On a happier note, it is a year today since I left the Reserve Bank and was thus able to give this blog some publicity.  In effect, it is the anniversary of the blog.  I’ve really enjoyed almost everything about the intervening year –  best of all has been the more time with my kids, whether that has been baking, blackberrying, watching US political debates together, or just ensuring that the piano practice is done, and not inflicting on them nannies or after-school care.

The blog itself has found more readers than I had ever thought likely, which in turn probably prompted me to put more into it than I originally envisaged.  Somehow, I’ve read fewer books in the last year than I did in years when I was working fulltime.  I wanted to say thanks to all the readers, regular and occasional,  and to those who have commented. One of the best ways to refine one’s own thinking is to write, and be open to comment.  I’ve learned a lot in the last year, and (yes, it happens) have even altered my views on some issues.  Apart from anything else, one sees the world a bit differently once outside public sector bureaucracies.

Readership statistics aren’t always easy to interpret.  Many readers just get posts by email, and most other just drop by the home page, not explicitly clicking on any particular post.   But looking back over the last year, these are the 10 posts that have had the most people explicitly clicking on them, sometimes because they have been linked in other blogs.

  1.  A post on how New Zealand has done, relative to other advanced economies since 2007
  2. A post on the proposal to extend the Wellington airport runway, using large amount of ratepayer’s money.
  3. A post on the June 2015 CPI numbers, which I saw as a severe commentary on the Reserve Bank’s conduct of monetary policy in recent years.
  4. A post looking at the occupational breakdown of our permanent and long-term migrants.
  5. A post prompted by Malcolm Turnbull’s declaration, on deposing Tony Abbott, that he wanted to emulate “the very significant economic reforms in New Zealand”.  I noted that it was short list: I couldn’t think of any.
  6. A post on an unconvincing speech on housing by Reserve Bank Deputy Governor, Grant Spencer
  7. A post on financial crises around the advanced world since 2007.
  8. Another post on the occupational classification of our “skilled” immigrants.
  9. A post prompted by Wellington City Council meeting with local residents on plans to allow more medium-density housing
  10. A post on the continuing fall in dairy prices last year, with some longer-term perspectives.
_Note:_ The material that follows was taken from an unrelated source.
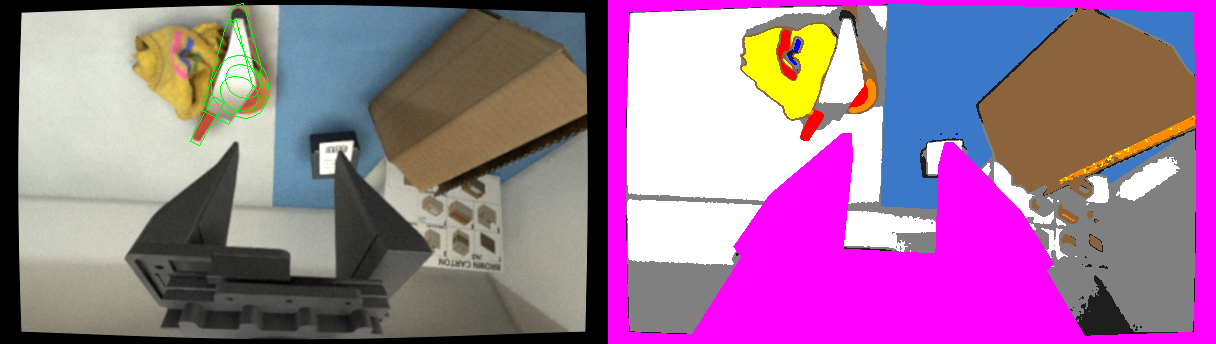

Somewhat surprisingly, my post earlier this week about John Key’s apparent vision to turn New Zealand into a Switzerland of the South Pacific based on some mix of Saudi students, Chinese tourists, and wealthy people fleeing terrorism, is next on the list.

I’ve spent more time writing about the Reserve Bank itself than I ever intended.  Mostly that was because of the Bank’s unexpectedly obstructive attitude to OIA requests, and the unexpected slowness with which they have recognized just how weak inflation has been (and is) in New Zealand.   I hope to write less about the Bank in the coming year.  My main concern in matters economic is the continued long-term underperformance of the New Zealand economy, and (relatedly) the disappointingly poor quality of the policy analysis and advice of the leading official policy agencies in New Zealand.  The Reserve Bank is an important, (too) powerful, institution, but in the grand scheme of things central banks just don’t make that much difference, for good or ill.  That was a message I spent decades trying to spread while I was inside the institution, although I’m not sure we were ever very successful in persuading outsiders.  So I expect I’ll continue to make the point here.  People looking for the answers for New Zealand’s economic problems shouldn’t be focused on 2 The Terrace, but instead should be looking to the other corners (here and here)  of that Terrace/Bowen St intersection.